Tutti i Comuni possono partecipare

redazione martedì 4 dicembre 2018
RegioneLazio PrimoPiano
LAZIO - Con i Consigli dei Giovani e dei Bambini la Regione sostiene forme di partecipazione democratica per le nuove generazioni del Lazio. L'obiettivo è rendere i ragazzi protagonisti della politica attiva e coinvolgerli il più possibile nel governo locale e regionale.

Così un comunicato della Regione Lazio.

Il Lazio è stata la prima Regione ad istituzionalizzare le forme di partecipazione democratica dei giovani in linea con la Convenzione ONU sui diritti del Fanciullo e la Carta Europea di partecipazione dei giovani alla vita locale e regionale.

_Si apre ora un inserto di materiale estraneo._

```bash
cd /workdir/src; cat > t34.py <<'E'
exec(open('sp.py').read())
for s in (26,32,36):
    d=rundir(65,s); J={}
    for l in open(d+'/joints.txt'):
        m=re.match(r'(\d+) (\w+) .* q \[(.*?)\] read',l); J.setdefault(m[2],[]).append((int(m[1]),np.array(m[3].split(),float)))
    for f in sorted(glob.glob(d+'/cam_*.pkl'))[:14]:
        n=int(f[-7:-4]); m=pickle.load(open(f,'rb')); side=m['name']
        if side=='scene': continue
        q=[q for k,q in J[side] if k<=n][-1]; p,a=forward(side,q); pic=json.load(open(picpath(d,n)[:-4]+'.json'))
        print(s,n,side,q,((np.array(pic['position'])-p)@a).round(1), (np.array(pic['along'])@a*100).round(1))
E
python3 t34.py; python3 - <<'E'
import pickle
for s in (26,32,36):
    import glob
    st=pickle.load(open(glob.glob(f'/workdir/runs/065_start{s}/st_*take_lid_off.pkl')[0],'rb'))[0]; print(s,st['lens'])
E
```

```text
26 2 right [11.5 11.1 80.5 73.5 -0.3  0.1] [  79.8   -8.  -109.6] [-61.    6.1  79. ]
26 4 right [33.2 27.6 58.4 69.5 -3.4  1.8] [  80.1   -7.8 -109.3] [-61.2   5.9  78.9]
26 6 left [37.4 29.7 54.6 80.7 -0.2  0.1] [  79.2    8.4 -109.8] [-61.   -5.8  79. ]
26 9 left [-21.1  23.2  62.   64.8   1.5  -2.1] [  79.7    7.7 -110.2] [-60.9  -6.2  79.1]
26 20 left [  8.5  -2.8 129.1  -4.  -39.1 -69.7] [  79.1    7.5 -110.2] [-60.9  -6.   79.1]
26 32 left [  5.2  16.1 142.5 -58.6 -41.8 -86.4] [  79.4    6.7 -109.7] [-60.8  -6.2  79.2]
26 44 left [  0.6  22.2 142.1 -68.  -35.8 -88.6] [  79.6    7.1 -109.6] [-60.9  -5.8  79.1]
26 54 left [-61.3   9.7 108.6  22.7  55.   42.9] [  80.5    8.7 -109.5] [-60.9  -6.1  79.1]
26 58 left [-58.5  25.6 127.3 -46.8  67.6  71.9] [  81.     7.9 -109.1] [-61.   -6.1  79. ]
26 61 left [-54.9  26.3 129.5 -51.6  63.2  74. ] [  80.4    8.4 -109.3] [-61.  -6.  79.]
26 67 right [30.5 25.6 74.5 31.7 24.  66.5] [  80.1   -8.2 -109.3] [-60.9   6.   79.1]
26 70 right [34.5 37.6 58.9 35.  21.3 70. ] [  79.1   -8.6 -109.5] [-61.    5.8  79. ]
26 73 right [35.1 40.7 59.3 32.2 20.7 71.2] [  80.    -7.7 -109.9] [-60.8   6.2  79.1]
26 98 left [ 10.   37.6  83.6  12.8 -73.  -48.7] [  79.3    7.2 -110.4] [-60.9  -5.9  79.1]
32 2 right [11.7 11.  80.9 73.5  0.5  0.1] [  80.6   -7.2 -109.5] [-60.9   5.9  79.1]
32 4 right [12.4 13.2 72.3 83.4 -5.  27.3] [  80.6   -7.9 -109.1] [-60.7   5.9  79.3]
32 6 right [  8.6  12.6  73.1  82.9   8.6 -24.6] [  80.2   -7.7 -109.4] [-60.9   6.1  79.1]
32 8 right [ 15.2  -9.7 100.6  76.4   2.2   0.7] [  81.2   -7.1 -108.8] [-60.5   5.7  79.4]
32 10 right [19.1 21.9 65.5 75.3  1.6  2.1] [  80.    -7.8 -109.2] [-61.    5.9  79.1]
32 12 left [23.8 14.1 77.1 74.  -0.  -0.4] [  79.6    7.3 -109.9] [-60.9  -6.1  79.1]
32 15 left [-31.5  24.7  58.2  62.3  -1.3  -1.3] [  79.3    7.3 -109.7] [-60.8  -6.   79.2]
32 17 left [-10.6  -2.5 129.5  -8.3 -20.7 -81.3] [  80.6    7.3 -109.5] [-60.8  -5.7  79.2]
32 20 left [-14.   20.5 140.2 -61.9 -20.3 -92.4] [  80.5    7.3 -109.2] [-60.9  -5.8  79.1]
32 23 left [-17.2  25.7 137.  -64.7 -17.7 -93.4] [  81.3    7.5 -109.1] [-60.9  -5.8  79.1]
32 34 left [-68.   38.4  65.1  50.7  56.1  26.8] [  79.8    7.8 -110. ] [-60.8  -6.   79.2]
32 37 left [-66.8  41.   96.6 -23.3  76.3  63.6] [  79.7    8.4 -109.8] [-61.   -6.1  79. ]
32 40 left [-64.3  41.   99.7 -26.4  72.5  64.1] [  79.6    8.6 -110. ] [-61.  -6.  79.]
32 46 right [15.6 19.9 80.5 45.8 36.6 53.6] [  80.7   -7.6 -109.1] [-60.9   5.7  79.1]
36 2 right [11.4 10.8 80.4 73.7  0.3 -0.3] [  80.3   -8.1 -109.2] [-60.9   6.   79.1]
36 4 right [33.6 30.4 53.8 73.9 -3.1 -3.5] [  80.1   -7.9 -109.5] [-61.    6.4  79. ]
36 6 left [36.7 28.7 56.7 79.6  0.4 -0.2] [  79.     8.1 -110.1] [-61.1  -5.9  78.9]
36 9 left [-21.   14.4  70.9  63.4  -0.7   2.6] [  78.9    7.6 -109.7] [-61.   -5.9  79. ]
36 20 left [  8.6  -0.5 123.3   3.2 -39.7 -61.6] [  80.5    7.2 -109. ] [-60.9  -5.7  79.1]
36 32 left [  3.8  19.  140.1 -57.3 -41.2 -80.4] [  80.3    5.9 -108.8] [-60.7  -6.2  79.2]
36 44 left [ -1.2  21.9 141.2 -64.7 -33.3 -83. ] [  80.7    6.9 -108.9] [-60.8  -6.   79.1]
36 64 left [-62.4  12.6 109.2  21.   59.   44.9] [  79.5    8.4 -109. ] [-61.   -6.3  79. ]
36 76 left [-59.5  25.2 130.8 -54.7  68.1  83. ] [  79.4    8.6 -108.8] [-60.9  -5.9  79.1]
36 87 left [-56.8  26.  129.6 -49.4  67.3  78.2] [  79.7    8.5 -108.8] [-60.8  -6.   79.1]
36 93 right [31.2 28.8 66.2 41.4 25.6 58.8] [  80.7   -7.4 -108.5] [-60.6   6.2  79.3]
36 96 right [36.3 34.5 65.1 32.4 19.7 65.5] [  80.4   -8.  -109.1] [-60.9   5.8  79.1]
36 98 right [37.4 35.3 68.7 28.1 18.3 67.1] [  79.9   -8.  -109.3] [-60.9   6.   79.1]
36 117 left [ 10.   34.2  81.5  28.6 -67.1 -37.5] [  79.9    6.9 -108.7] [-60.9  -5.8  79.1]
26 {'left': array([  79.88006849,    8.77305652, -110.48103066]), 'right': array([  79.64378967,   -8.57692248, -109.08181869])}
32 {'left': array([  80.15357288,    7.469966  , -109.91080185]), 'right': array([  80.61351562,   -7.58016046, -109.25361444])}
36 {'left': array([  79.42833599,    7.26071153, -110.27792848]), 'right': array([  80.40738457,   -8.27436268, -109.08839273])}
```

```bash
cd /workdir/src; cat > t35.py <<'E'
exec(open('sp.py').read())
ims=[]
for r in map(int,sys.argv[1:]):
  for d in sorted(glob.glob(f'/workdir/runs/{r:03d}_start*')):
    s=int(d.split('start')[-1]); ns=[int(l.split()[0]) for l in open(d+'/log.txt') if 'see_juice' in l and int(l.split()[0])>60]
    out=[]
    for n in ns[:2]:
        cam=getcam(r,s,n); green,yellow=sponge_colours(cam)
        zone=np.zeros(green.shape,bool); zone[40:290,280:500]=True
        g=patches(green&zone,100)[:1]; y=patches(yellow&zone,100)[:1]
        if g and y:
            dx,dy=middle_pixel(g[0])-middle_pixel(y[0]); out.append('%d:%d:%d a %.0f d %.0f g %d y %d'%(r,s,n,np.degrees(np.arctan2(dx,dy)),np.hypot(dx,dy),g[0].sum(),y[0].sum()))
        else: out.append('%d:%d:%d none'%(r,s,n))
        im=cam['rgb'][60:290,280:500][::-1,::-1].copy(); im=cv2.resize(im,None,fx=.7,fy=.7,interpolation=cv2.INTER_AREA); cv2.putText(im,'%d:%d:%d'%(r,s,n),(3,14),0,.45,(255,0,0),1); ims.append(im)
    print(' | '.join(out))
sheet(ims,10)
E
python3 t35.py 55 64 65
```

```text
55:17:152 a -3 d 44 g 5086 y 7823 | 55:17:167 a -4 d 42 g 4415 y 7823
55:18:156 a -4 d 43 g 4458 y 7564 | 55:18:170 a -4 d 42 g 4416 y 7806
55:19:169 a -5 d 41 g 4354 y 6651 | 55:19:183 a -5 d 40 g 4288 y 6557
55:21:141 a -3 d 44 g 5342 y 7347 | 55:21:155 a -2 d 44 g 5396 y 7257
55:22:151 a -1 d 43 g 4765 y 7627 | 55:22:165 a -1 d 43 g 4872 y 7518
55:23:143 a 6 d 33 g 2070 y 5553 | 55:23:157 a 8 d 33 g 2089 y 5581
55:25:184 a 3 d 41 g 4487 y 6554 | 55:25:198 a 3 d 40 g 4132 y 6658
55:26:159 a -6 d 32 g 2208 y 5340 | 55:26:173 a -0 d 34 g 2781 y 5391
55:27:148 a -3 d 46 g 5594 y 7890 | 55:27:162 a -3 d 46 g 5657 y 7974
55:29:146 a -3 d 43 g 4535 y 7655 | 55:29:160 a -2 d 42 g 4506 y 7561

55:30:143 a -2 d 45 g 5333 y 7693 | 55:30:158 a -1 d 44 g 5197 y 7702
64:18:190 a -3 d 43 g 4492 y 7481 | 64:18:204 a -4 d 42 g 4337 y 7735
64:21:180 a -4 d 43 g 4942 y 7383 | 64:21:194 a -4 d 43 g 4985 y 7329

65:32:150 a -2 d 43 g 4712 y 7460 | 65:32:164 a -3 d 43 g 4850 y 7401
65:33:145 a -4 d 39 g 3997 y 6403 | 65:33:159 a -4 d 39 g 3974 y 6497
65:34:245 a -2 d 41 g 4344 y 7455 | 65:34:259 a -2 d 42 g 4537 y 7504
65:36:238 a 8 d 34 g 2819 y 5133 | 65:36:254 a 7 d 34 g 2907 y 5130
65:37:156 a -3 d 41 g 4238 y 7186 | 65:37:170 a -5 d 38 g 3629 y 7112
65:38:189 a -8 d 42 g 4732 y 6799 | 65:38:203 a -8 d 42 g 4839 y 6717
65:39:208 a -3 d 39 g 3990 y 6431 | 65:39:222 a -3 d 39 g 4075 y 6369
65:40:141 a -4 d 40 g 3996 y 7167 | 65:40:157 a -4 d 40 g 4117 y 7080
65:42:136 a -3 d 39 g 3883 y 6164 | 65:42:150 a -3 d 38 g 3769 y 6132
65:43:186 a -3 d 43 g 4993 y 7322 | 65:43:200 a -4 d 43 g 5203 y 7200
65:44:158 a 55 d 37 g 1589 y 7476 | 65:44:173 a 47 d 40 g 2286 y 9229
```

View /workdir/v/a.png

Il nuovo avviso pubblico sostiene la creazione di una filiera di partecipazione democratica che va dagli 8 ai 25 anni. Circa 125mila euro le risorse a disposizione per favorire la nascita di nuovi Consigli e le loro attività. Ogni Comune potrà richiedere un finanziamento per l'attivazione di un nuovo Consiglio (fino a 6.000€) oppure un contributo per la realizzazione dei progetti di un Consiglio già attivo (fino a 5.000€). Inoltre, la Regione Lazio attiverà a breve una conferenza dei Consigli attivi al fine di poter coordinare le attività e creare una rete per diffondere le buone prassi, per realizzare progetti e iniziative.

In particolare:

I Consigli dei Bambini, dagli 8 ai 14 anni, sono organi democratici di rappresentanza istituiti dai Comuni insieme alle istituzioni scolastiche per portare nelle Amministrazioni un punto di vista differente da quello degli adulti.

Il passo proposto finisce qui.